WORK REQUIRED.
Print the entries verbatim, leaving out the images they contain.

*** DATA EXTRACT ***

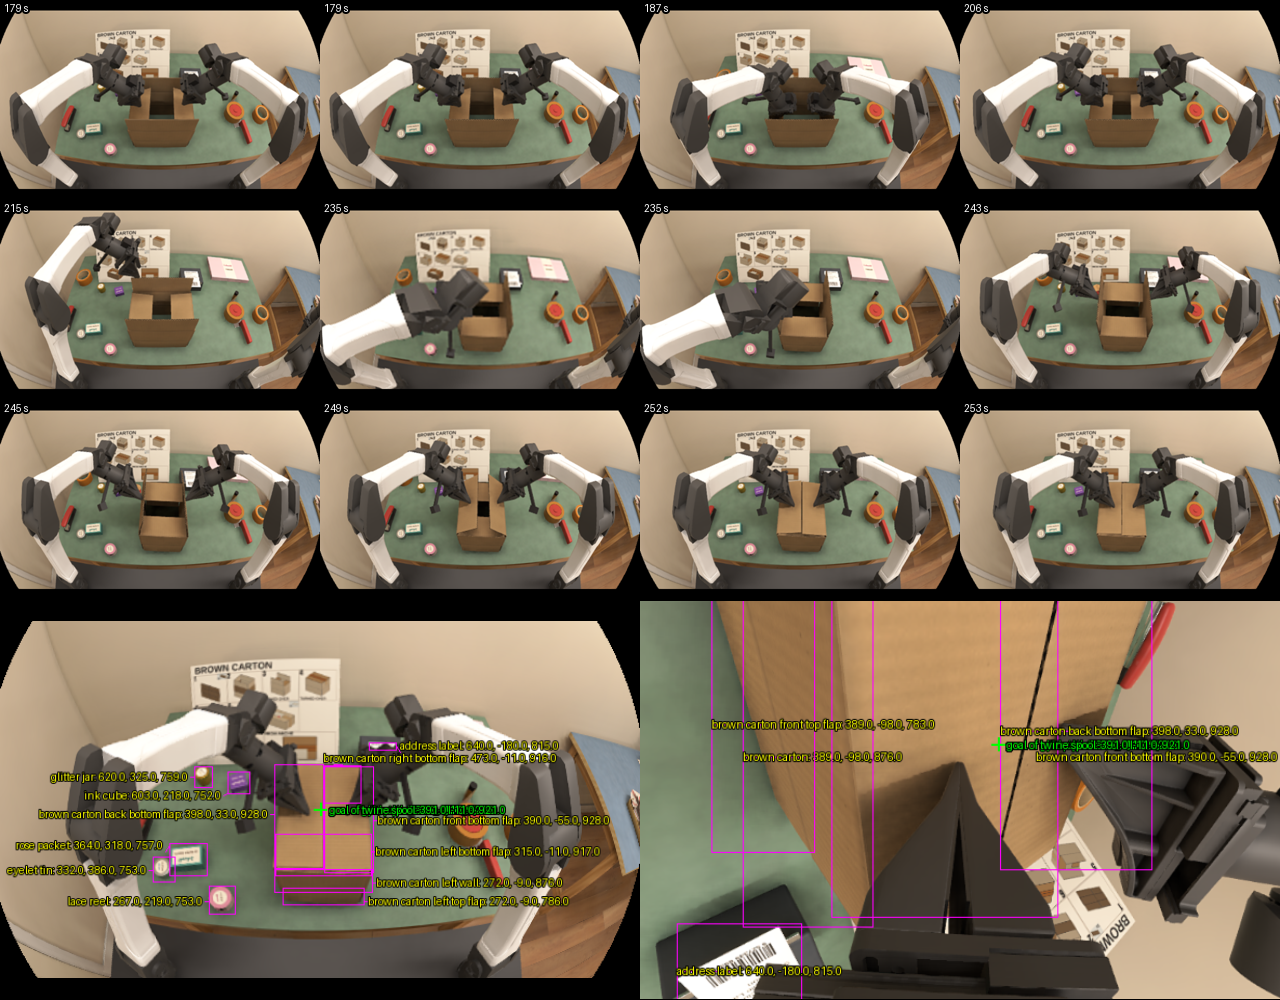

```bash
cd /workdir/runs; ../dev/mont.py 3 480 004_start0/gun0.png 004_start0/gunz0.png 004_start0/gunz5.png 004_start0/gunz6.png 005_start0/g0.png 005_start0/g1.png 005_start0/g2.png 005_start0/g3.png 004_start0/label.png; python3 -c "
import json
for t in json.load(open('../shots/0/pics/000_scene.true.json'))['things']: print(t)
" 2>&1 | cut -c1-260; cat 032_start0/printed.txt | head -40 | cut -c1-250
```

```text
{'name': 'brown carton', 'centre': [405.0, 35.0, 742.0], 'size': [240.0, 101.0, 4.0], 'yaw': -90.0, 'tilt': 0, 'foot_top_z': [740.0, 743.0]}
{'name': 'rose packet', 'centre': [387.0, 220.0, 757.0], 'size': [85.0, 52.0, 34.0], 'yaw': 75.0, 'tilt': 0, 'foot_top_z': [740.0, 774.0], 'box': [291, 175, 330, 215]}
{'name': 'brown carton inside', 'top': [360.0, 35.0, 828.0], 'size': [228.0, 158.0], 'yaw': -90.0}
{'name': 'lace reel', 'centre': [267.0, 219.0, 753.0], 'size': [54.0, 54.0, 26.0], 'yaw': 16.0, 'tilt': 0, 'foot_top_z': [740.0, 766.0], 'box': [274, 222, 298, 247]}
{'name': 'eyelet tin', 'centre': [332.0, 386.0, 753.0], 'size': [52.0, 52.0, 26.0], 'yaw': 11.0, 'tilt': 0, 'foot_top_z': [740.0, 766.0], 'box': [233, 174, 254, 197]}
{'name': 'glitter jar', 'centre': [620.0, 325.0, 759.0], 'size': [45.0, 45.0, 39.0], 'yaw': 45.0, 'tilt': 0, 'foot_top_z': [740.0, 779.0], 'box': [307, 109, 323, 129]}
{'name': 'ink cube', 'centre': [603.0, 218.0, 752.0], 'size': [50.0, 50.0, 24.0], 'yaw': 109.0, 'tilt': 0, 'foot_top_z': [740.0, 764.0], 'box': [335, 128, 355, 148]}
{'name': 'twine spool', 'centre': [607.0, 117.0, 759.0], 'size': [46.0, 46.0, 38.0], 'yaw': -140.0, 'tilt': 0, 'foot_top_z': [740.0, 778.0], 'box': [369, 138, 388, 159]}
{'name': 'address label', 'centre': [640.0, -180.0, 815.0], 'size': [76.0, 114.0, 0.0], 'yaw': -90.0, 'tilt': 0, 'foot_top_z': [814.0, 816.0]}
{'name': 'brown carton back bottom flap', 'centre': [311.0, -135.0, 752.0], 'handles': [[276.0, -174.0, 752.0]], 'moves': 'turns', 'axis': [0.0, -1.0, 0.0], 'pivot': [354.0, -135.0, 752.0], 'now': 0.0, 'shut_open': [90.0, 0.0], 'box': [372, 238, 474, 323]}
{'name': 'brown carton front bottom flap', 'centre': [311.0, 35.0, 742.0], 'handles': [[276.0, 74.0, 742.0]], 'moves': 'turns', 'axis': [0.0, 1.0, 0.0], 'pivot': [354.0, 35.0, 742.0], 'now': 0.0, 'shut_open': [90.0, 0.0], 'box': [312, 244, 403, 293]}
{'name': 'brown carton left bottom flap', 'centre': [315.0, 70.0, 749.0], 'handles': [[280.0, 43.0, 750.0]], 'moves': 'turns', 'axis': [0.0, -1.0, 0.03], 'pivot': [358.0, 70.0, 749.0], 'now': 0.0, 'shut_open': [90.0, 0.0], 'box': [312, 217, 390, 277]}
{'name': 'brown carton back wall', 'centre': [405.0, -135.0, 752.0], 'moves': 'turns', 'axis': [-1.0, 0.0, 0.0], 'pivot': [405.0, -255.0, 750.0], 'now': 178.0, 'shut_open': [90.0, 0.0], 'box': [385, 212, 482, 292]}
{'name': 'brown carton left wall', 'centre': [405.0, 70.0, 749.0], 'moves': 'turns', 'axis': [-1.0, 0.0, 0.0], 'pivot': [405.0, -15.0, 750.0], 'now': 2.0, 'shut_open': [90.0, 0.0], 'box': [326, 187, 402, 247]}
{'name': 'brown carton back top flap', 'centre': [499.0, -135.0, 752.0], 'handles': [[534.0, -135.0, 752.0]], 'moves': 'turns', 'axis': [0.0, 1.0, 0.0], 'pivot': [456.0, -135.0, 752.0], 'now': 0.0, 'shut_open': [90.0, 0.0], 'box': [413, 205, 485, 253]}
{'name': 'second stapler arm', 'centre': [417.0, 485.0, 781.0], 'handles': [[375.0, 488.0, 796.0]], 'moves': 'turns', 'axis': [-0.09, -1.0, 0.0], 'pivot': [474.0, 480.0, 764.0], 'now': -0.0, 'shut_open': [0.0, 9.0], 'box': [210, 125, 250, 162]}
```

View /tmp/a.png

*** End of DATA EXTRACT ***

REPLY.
```bash
cd /workdir/runs; ../dev/mont.py 3 480 004_start0/gun0.png 004_start0/gunz0.png 004_start0/gunz5.png 004_start0/gunz6.png 005_start0/g0.png 005_start0/g1.png 005_start0/g2.png 005_start0/g3.png 004_start0/label.png; python3 -c "
import json
for t in json.load(open('../shots/0/pics/000_scene.true.json'))['things']: print(t)
" 2>&1 | cut -c1-260; cat 032_start0/printed.txt | head -40 | cut -c1-250
```

```text
{'name': 'brown carton', 'centre': [405.0, 35.0, 742.0], 'size': [240.0, 101.0, 4.0], 'yaw': -90.0, 'tilt': 0, 'foot_top_z': [740.0, 743.0]}
{'name': 'rose packet', 'centre': [387.0, 220.0, 757.0], 'size': [85.0, 52.0, 34.0], 'yaw': 75.0, 'tilt': 0, 'foot_top_z': [740.0, 774.0], 'box': [291, 175, 330, 215]}
{'name': 'brown carton inside', 'top': [360.0, 35.0, 828.0], 'size': [228.0, 158.0], 'yaw': -90.0}
{'name': 'lace reel', 'centre': [267.0, 219.0, 753.0], 'size': [54.0, 54.0, 26.0], 'yaw': 16.0, 'tilt': 0, 'foot_top_z': [740.0, 766.0], 'box': [274, 222, 298, 247]}
{'name': 'eyelet tin', 'centre': [332.0, 386.0, 753.0], 'size': [52.0, 52.0, 26.0], 'yaw': 11.0, 'tilt': 0, 'foot_top_z': [740.0, 766.0], 'box': [233, 174, 254, 197]}
{'name': 'glitter jar', 'centre': [620.0, 325.0, 759.0], 'size': [45.0, 45.0, 39.0], 'yaw': 45.0, 'tilt': 0, 'foot_top_z': [740.0, 779.0], 'box': [307, 109, 323, 129]}
{'name': 'ink cube', 'centre': [603.0, 218.0, 752.0], 'size': [50.0, 50.0, 24.0], 'yaw': 109.0, 'tilt': 0, 'foot_top_z': [740.0, 764.0], 'box': [335, 128, 355, 148]}
{'name': 'twine spool', 'centre': [607.0, 117.0, 759.0], 'size': [46.0, 46.0, 38.0], 'yaw': -140.0, 'tilt': 0, 'foot_top_z': [740.0, 778.0], 'box': [369, 138, 388, 159]}
{'name': 'address label', 'centre': [640.0, -180.0, 815.0], 'size': [76.0, 114.0, 0.0], 'yaw': -90.0, 'tilt': 0, 'foot_top_z': [814.0, 816.0]}
{'name': 'brown carton back bottom flap', 'centre': [311.0, -135.0, 752.0], 'handles': [[276.0, -174.0, 752.0]], 'moves': 'turns', 'axis': [0.0, -1.0, 0.0], 'pivot': [354.0, -135.0, 752.0], 'now': 0.0, 'shut_open': [90.0, 0.0], 'box': [372, 238, 474, 323]}
{'name': 'brown carton front bottom flap', 'centre': [311.0, 35.0, 742.0], 'handles': [[276.0, 74.0, 742.0]], 'moves': 'turns', 'axis': [0.0, 1.0, 0.0], 'pivot': [354.0, 35.0, 742.0], 'now': 0.0, 'shut_open': [90.0, 0.0], 'box': [312, 244, 403, 293]}
{'name': 'brown carton left bottom flap', 'centre': [315.0, 70.0, 749.0], 'handles': [[280.0, 43.0, 750.0]], 'moves': 'turns', 'axis': [0.0, -1.0, 0.03], 'pivot': [358.0, 70.0, 749.0], 'now': 0.0, 'shut_open': [90.0, 0.0], 'box': [312, 217, 390, 277]}
{'name': 'brown carton back wall', 'centre': [405.0, -135.0, 752.0], 'moves': 'turns', 'axis': [-1.0, 0.0, 0.0], 'pivot': [405.0, -255.0, 750.0], 'now': 178.0, 'shut_open': [90.0, 0.0], 'box': [385, 212, 482, 292]}
{'name': 'brown carton left wall', 'centre': [405.0, 70.0, 749.0], 'moves': 'turns', 'axis': [-1.0, 0.0, 0.0], 'pivot': [405.0, -15.0, 750.0], 'now': 2.0, 'shut_open': [90.0, 0.0], 'box': [326, 187, 402, 247]}
{'name': 'brown carton back top flap', 'centre': [499.0, -135.0, 752.0], 'handles': [[534.0, -135.0, 752.0]], 'moves': 'turns', 'axis': [0.0, 1.0, 0.0], 'pivot': [456.0, -135.0, 752.0], 'now': 0.0, 'shut_open': [90.0, 0.0], 'box': [413, 205, 485, 253]}
{'name': 'second stapler arm', 'centre': [417.0, 485.0, 781.0], 'handles': [[375.0, 488.0, 796.0]], 'moves': 'turns', 'axis': [-0.09, -1.0, 0.0], 'pivot': [474.0, 480.0, 764.0], 'now': -0.0, 'shut_open': [0.0, 9.0], 'box': [210, 125, 250, 162]}
```

View /tmp/a.png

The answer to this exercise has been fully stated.